Reader wants to bet that Lady Vols’ Kim Caldwell won’t win more than Kellie Harper

My literary contributors have been heavily invested in the NCAA tournament. And some of them have questions about what they have observed.

Dave still hasn’t figured out why the Lady Vols fired Kellie Harper. Colorado Mark and James are trying to figure out when college basketball became a hard-contact sport.

Dave writes: I have never understood why Tennessee fired Kellie Harper. I’d be willing to wager that five years down the road Kim Caldwell’s record will not be any better but I hope it will. Frustrating but only time will tell. Missouri got a good one right there, and she’s one of our VFL’s.

My response: I would take that bet in a heartbeat.

Harper was a popular Lady Vols player and easy to like. So was her predecessor, Holly Warlick. But they didn’t win enough at a school with great tradition in women’s basketball.

Lady Vols fans should be encouraged at how well Caldwell has recruited transfers as well as high school recruits in her first year on the job.

As a head coach, Harper has had success in her mid-major jobs but was fired at NC State and UT. Missouri will be a challenging job.

Joe writes: I read one of your articles on Coach Caldwell written on Feb 19, 2025, l think. Your article was very complimentary of Caldwell, so l was wrong in my earlier assessment. The Hartford, CT, comment was a knee jerk reaction to your prediction of early defeat of the Lady Vols and the winning tradition of the Huskies since the Summit era. 

I didn’t attend UT but I have loved and cheered the school’s sports programs since the days of Coaches Johnny Majors and Pat Summit. So, when a sportswriter appears to denigrate an entire team unjustly in my view, I am not too timid to complain. 

An overreaction? Maybe so. 

My response: As I said, I appreciate overreactions. Don’t ever hesitate to denigrate me or other emailers with or without a factual basis for your criticism.

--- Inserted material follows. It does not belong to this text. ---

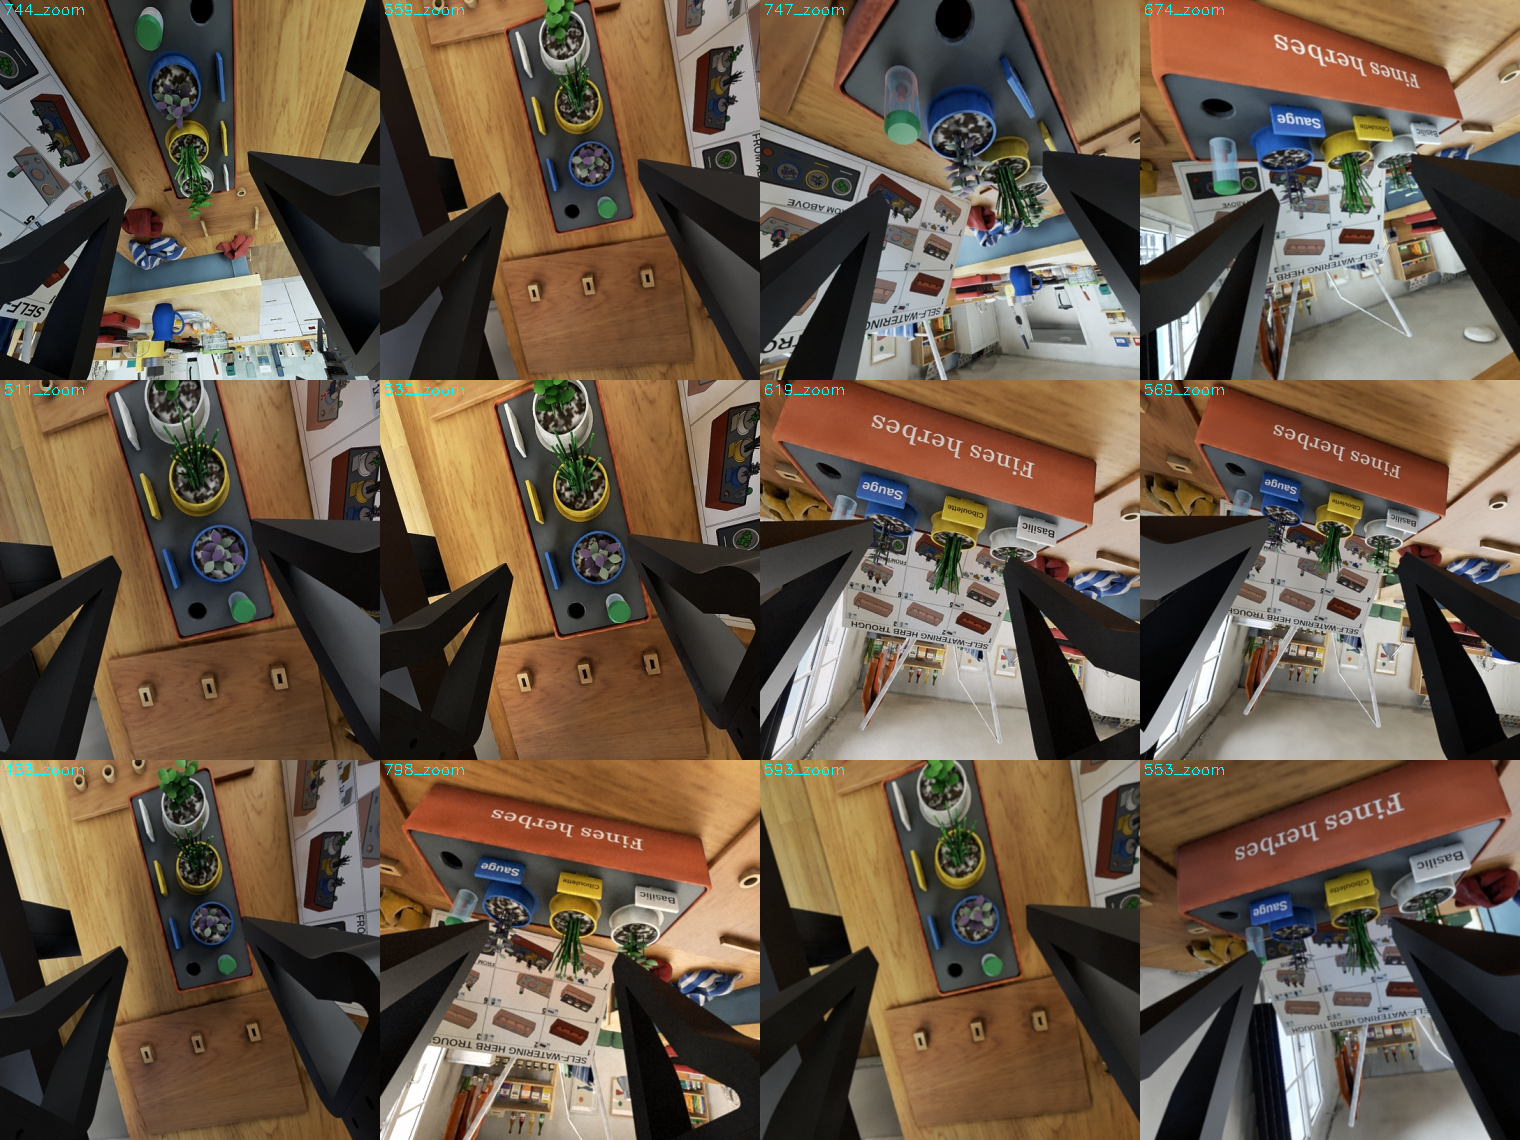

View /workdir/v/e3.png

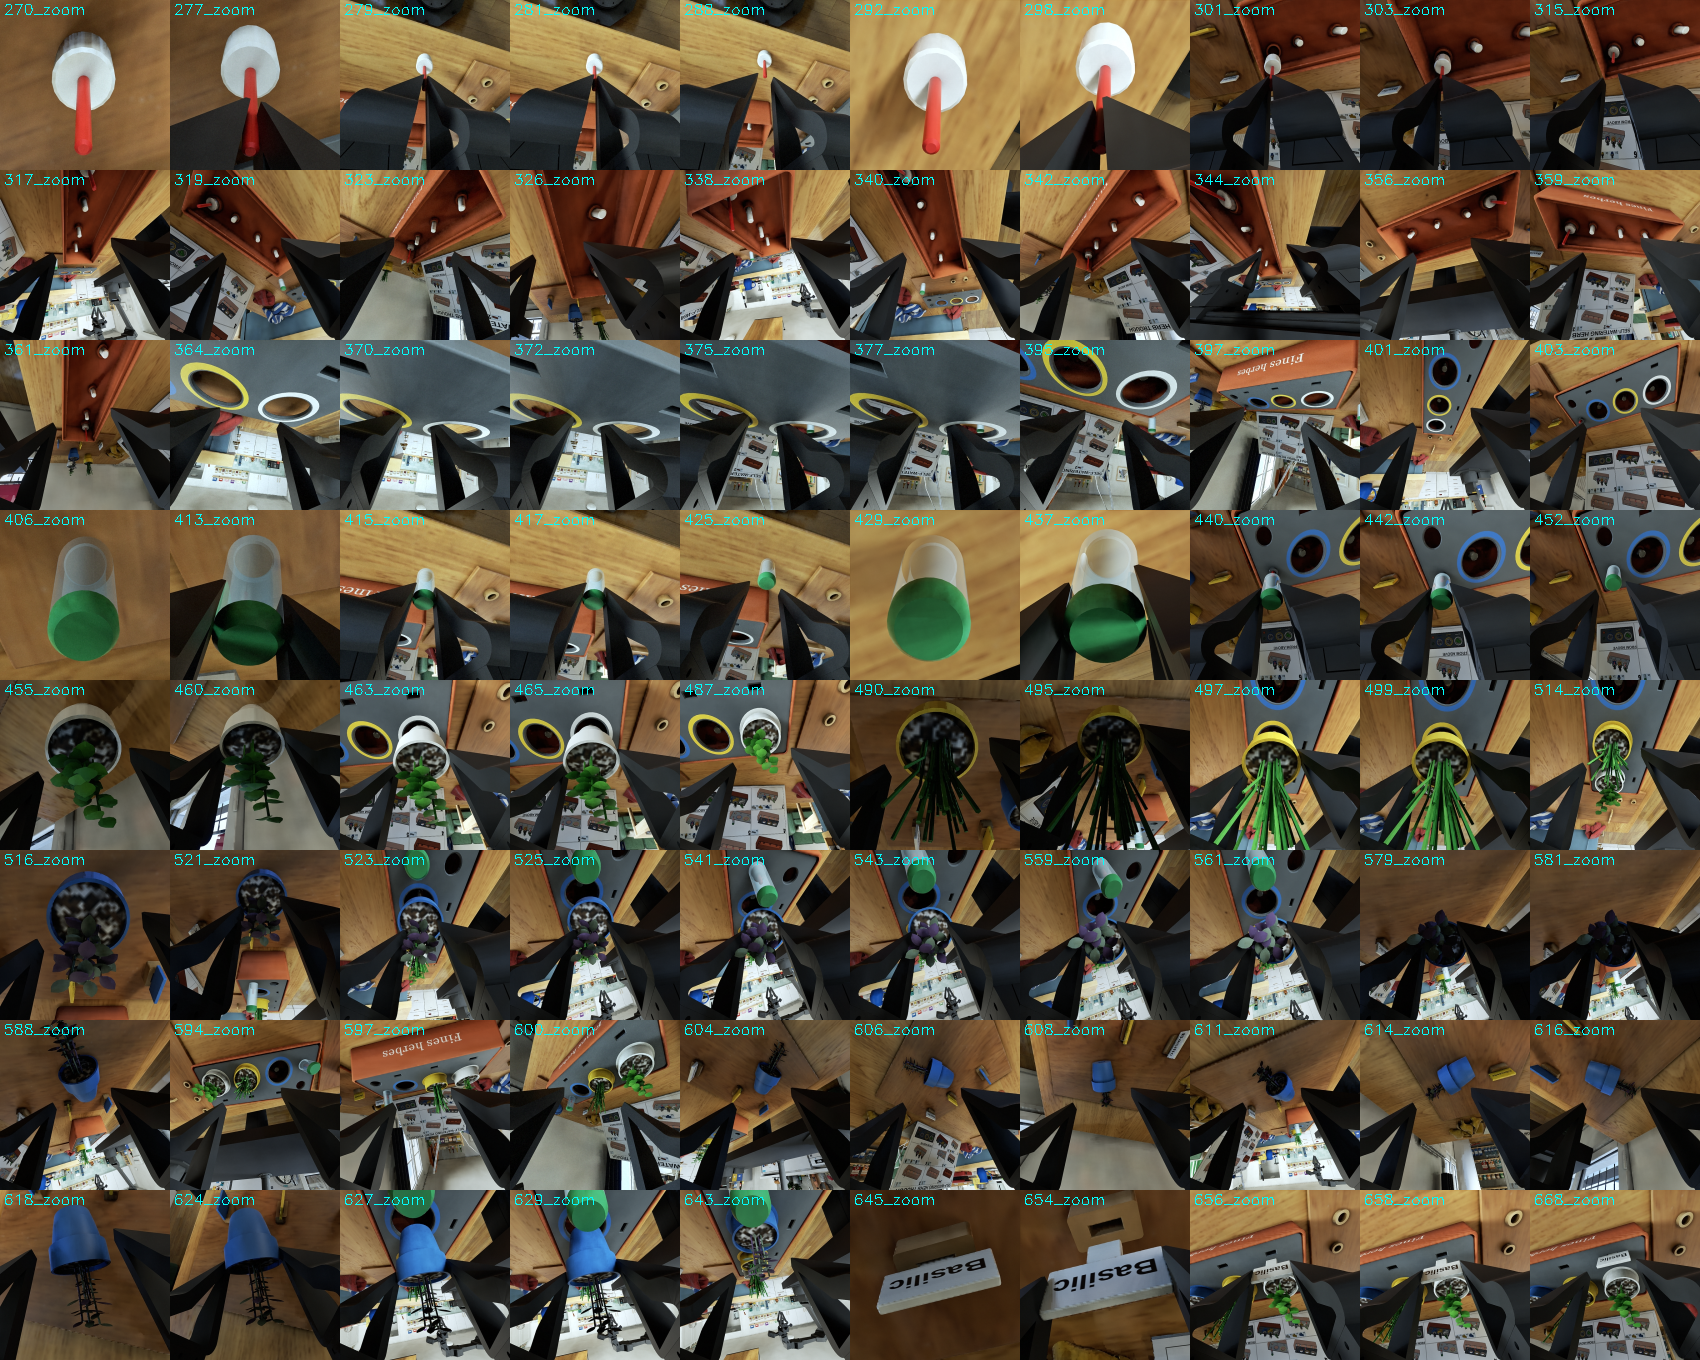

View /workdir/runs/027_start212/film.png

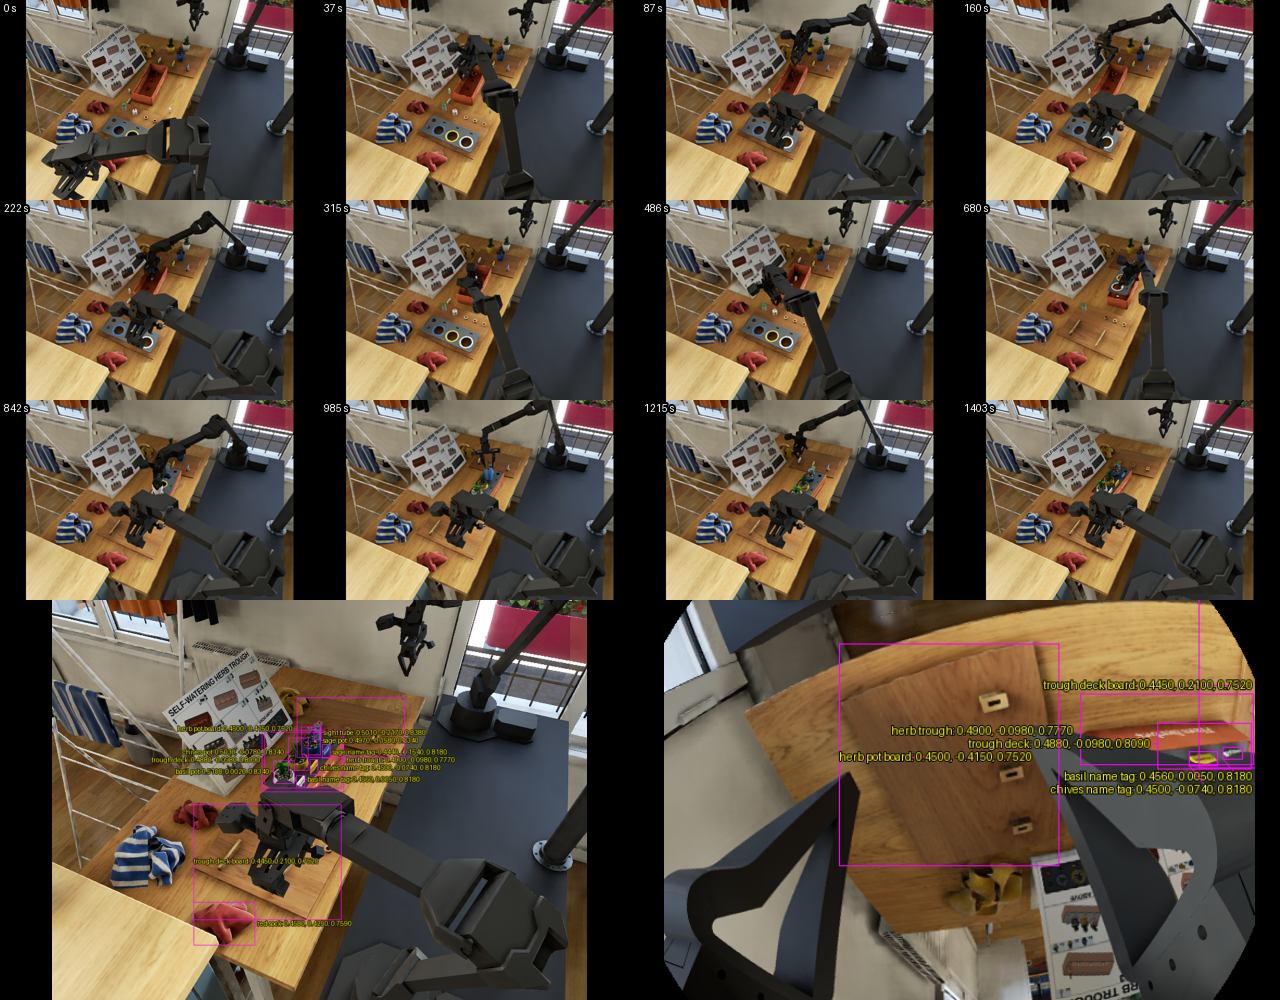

Terry writes: I agree that our Vols will meet Houston, and I think we go to the Final 4.  As far as Joe, maybe he has confused Hartford, Tennessee, with Hartford, Connecticut, after taking a head shot white-water rafting off I-40. He appears to be in terminal concussion protocol.

My response: I once had a flat tire that caused me to spend part of an afternoon in Tennessee’s Hartford. I prefer it to Connecticut’s Hartford – even if I my car is disabled.

Colorado Mark writes: SEC basketball seems to have become some amalgamation of football, rugby, and sometimes basketball.  Pushing, shoving, slamming through players to the basket, no charge, no fouls, or rarely.

Then, if you look at how teams play in other smaller conferences and low and behold, it’s actual basketball and not some new version of roller derby minus the skates. Somewhere, Bob Knight is probably just shaking his head and maybe looking for a folding chair.

My response: You probably have gone soft from being away from SEC country so long.

The SEC is a football conference at heart. Credit the conference leaders with finding a way to extend the football season into early April.

If you ever played pick-up basketball, you probably heard someone say: “No blood, no foul.” I watched two SEC games this season in which players were bleeding when they left the court, but no foul was called.

I liked the original “Rollerball” movie (1975) more than Roller Derby. Congrats on becoming the first literary contributor to use “amalgamation” in a sentence.

James writes:  Sitting here watching the tourney and trying to figure out what has happened to basketball.

The guard with the ball pushes the defender in the chest so he has room to pass to the center (no foul).

The center then rams into his defender with his shoulder knocking him back a foot or so – not once but twice (no foul).

The defender is standing there with arms straight in the air, and the center jumps into him for a shot. The defender just grazes his elbow with his little finger. Foul, two shots.

Please explain this to me.

My response: I believe college basketball is in a transitional phase. The powers that be, including television executives, obviously would prefer a more physical game.

More contact means more injuries and delays in action, leading to more commercial breaks. I soon expect to see injury tents set up behind team benches. Stretchers will be placed nearby.

As for the “little-finger fouls,” they are called to give the illusion that officials have the game under control.